Treas. Reg. 79 (1936 ed.) Art. 1: " Imposition of tax. — . . . The tax is not limited in its imposition to transfers of property without a valuable consideration, which at common law are treated as gifts, but extends to sales and exchanges for less than an adequate and full consideration in money or money's worth."
To reinforce the evident desire of Congress to hit all the protean arrangements which the wit of man can devise that are not business transactions within the meaning of ordinary speech, the Treasury Regulations make clear that no genuine business transaction comes within the purport of the gift tax by excluding "a sale, exchange, or other transfer of property made in the ordinary course of business (a transaction which is bona fide, at arm's length, and free from any donative intent)." Treas. Reg. 79 (1936 ed.) Art. 8. Thus on finding that a transfer in the circumstances of a particular case is not made in the ordinary course of business, the transfer becomes subject to the gift tax to the extent that it is not made "for an adequate and full consideration in money or money's worth." See 2 Paul, Federal Estate and Gift Taxation (1942) p. 1113.
The Tax Court in effect found the transfer of the stock to Mrs. More was not made at arm's length in the ordinary course of business. It noted that the inducement was marriage, took account of the discrepancy between what she got and what she gave up, and also of the benefit that her marriage settlement brought to her son. These were considerations the Tax Court could justifiably heed, and heeding, decide as it did. Its conclusion on the issue before it was no less to be respected than were the issues which we deemed it was entitled to decide as it did in Dobson v. Commissioner, 320 U.S. 489, Commissioner v. Heininger, 320 U.S. 467, Commissioner v. Scottish American Co., 323 U.S. 119.

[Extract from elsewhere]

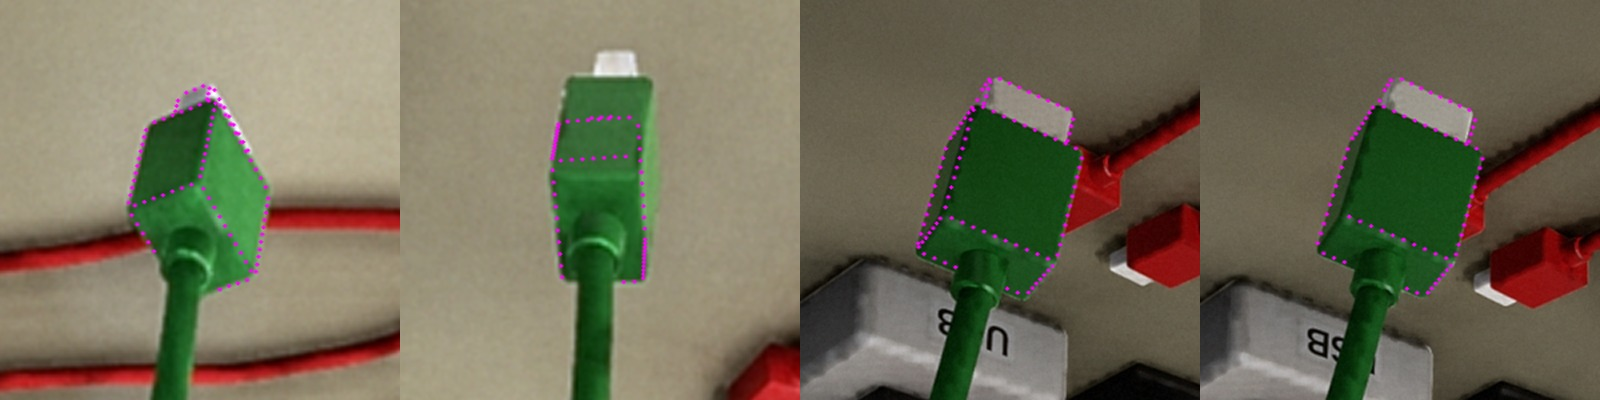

If we are to isolate as an independently reviewable question of law the view of the Tax Court that money consideration must benefit the donor to relieve a transfer by him from being a gift, we think the Tax Court was correct. See Commissioner v. Bristol, 121 F.2d 129. To be sure, the Revenue Act of 1932 does not spell out a requirement of benefit to the transferor to afford relief from the gift tax. Its forerunner, § 320 of the 1924 Act, 43 Stat. 253, 314, was more explicit in that it provided that the excess of the transfer over "the consideration received shall . . . be deemed a gift." It will hardly be suggested, however, that in re-imposing the gift tax in 1932 Congress meant to exclude transfers that would have been taxed under the 1924 Act. The section taxing as gifts transfers that are not made for "adequate and full [money] consideration" aims to reach those transfers which are withdrawn from the donor's estate. To allow detriment to the donee to satisfy the requirement of "adequate and full consideration" would violate the purpose of the statute and open wide the door for evasion of the gift tax. See 2 Paul, supra, at 1114.
Reversed.
MR. JUSTICE ROBERTS dissents, and would affirm the judgment for the reasons given in the opinion of the Circuit Court of Appeals.